Rarely clinically useful, but may be helpful in documenting return of protective sensation following nerve injury.
C. Cervical Examination
Important to evaluate for cervical root compression or spinal pathology as causes of upper extremity neurologic symptoms.
Presence of cervical pathology does not exclude peripheral nerve compression or injury; e.g., it is possible to have root compression and carpal tunnel syndrome simultaneously (“double crush”).
Axial load test
Assesses nerve root compression.
With head in neutral position, press down on the top of the head with moderate pressure.
Positive = reproduction of radicular symptoms in the upper extremities.
Spurling’s test(► Fig. 2.3, Video 2.1 )
Also known as foraminal compression test, it assesses for stenosis of the vertebral foramina through which cervical nerves pass.
Gently rotate neck approximately 20 degrees to affected side and laterally bend neck toward affected side by about 20 degrees.
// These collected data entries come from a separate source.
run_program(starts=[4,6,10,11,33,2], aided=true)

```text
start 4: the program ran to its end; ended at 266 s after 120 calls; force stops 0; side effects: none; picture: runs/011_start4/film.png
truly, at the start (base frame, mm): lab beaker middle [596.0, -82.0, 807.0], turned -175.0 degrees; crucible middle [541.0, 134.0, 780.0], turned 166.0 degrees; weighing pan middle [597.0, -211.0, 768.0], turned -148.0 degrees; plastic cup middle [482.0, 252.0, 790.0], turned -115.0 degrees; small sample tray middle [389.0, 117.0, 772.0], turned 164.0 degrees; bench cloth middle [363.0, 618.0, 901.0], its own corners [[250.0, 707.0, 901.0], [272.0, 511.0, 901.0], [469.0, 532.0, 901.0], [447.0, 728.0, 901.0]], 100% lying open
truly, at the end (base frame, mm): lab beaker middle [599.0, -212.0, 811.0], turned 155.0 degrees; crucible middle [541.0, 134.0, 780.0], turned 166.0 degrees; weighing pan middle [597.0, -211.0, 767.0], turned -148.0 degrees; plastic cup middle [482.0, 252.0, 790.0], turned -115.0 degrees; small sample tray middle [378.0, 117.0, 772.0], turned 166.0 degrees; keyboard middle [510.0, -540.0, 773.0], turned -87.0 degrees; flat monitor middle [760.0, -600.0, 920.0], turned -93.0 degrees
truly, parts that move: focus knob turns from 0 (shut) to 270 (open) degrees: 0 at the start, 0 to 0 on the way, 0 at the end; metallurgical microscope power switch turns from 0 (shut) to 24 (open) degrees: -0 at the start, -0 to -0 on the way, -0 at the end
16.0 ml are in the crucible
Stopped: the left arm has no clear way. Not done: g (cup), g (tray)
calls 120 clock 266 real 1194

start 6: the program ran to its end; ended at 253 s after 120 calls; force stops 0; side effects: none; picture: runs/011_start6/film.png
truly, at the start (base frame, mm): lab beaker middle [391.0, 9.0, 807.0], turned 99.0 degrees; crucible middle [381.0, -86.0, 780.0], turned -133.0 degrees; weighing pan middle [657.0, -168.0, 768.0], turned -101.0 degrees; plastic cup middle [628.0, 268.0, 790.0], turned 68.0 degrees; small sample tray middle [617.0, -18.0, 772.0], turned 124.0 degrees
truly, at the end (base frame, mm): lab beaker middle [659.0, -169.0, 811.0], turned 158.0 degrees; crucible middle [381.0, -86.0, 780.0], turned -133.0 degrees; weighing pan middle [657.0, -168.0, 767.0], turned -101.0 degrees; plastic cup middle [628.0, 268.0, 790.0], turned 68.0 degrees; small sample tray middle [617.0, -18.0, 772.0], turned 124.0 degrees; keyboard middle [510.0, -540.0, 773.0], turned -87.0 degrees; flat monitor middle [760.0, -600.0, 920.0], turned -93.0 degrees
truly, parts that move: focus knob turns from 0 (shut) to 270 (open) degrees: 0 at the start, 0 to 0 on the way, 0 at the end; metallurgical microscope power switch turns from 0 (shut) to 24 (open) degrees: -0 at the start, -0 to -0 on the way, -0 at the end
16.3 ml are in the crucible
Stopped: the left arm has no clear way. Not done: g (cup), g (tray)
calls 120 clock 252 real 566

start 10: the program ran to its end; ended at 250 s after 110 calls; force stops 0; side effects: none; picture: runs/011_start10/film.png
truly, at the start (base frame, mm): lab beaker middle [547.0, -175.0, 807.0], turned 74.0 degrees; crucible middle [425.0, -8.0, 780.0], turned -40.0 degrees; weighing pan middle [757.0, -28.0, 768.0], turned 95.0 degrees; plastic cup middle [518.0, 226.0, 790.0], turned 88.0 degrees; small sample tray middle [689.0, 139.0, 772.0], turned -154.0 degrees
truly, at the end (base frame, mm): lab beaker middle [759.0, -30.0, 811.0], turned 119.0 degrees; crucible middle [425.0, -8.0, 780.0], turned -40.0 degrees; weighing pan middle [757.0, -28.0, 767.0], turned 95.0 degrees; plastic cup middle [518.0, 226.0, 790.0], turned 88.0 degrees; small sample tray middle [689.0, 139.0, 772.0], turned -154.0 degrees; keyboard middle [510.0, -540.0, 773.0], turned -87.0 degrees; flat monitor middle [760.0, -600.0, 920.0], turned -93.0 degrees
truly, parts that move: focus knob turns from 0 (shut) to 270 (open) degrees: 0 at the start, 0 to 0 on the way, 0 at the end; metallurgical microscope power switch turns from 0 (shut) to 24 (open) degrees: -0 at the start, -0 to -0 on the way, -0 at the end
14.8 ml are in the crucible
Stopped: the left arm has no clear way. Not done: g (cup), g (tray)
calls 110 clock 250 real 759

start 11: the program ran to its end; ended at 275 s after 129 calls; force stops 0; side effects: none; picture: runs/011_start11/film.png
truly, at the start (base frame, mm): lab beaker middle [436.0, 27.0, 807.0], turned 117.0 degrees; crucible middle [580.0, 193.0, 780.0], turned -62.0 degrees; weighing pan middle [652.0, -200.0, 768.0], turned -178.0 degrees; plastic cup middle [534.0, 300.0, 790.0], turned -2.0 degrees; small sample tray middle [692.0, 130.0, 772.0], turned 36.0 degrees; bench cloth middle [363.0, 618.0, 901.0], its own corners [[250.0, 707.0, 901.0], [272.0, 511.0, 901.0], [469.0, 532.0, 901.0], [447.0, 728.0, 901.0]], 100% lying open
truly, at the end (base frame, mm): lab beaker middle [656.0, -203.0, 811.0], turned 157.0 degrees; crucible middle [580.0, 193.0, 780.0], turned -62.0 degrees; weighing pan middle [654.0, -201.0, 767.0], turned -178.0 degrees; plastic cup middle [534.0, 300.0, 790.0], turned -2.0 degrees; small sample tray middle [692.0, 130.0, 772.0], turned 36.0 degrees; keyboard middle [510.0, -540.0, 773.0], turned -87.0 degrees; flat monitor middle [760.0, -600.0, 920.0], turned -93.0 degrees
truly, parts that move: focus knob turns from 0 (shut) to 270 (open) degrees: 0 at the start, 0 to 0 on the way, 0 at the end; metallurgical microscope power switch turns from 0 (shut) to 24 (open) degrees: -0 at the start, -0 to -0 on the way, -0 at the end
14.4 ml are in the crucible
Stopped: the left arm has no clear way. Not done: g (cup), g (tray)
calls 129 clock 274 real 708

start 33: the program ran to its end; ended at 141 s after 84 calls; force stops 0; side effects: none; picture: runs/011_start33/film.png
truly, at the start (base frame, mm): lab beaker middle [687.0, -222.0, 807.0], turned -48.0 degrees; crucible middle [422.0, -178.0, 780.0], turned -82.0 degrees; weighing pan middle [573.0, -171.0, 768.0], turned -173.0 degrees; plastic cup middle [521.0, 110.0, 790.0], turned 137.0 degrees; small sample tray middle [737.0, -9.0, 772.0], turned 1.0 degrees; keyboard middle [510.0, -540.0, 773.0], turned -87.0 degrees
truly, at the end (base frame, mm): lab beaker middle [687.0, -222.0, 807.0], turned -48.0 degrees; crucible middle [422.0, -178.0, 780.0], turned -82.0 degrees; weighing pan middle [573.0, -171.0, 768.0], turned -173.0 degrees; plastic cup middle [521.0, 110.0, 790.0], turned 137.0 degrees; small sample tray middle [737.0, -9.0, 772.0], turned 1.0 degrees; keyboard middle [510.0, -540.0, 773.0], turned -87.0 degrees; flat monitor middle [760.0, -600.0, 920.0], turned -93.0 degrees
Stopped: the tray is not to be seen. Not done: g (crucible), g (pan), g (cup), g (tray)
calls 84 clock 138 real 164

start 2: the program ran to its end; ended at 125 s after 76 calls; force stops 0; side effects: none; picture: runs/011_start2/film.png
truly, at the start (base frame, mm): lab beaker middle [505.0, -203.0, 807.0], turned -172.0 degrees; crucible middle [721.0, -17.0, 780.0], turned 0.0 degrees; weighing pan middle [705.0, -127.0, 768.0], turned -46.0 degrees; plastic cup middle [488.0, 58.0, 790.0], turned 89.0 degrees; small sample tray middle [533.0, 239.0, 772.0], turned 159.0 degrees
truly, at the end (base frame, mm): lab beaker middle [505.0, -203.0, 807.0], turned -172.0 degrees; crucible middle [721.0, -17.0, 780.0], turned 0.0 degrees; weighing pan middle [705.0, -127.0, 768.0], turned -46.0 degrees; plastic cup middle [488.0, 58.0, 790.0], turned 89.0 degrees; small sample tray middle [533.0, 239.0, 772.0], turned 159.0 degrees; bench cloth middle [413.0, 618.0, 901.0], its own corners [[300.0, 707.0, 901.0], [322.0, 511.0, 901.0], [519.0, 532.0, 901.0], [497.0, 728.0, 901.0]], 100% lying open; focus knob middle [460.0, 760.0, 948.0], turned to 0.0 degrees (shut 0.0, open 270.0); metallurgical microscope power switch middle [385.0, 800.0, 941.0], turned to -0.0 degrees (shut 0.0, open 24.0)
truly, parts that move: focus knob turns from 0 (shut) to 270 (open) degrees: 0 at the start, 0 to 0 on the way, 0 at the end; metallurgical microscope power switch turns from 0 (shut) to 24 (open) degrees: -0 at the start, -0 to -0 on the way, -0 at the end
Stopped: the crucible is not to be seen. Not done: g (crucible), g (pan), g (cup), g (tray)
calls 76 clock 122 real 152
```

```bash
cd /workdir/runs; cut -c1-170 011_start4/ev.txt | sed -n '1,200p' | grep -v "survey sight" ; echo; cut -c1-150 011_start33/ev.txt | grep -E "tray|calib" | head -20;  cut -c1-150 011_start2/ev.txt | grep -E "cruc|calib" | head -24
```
Then apply gentle axial compression.
Positive = reproduction of radicular symptoms in the upper extremities.
D. Provocative Tests
Tinel’s sign: Paresthesia or pain in the distribution of the nerve being tested when the area overlying the nerve is tapped firmly.
It may be applied to median nerve compression in the carpal tunnel or ulnar nerve compression in the cubital tunnel or Guyon’s canal.
After nerve injury, the most distant point of paresthesia represents the furthest extent of nerve regeneration; Tinel’s sign can be followed as a marker of nerve recovery/regeneration.
Median nerve pathology
Direct compression test (Durkan’s test, ► Fig. 2.4).
Direct compression over the carpal tunnel by the examiner’s thumb for 30 seconds.
Positive = pain or paresthesia in the median nerve distribution.
Phalen’s test(► Fig. 2.5)
Hold wrists in maximum palmar flexion for up to 2 minutes.
Positive = pain or paresthesia in the median nerve distribution.
Ulnar nerve pathology
Elbow flexion test
Assesses for cubital tunnel syndrome.
Supinate forearms and hold elbows in maximum flexion for 60 seconds.
Positive = pain or paresthesia in the ulnar nerve distribution.
Duchenne’ssign
Also known as ulnar clawing or intrinsic-minus.
Ring and small fingers have hyperextended MP and flexed PIP and distal inter-phalangeal (DIP).
Indicates loss of intrinsic function with preservation of flexor digitorum profundus (FDP) from a distal ulnar nerve injury.
Froment’s test
Assesses thumb adduction (ADP).
Patient holds a piece of paper or folder between tip of thumb and radial base of the index finger in a lateral/key pinch. Examiner gradually pulls the paper away, encouraging the patient to keep hold of it.
Positive = flexion of thumb interphalangeal (IP) joint.
Usually combined with Jeanne’s sign.
May also see hyperextension of index finger DIP and flexion of index finger PIP.
Jeanne’s sign
ADP.
Present = patient hyperextends MP joint during lateral/key pinch to “lock” the joint, compensating weak or paralyzed ADP.
Wartenberg’s sign
Assesses palmar interosseous muscles.
With hands flat on table, patient is asked to adduct all fingers.
Present = inability to adduct small finger.
Indicates weak/paralyzed third palmar interosseous resulting in unopposed extensor digiti minimi (EDM).
Pitres-Testut sign
Assesses second and third dorsal interosseous muscles.
With palm flat on table, hyperextend middle finger and deviate it radially and ulnarly.
Present = inability to make this motion.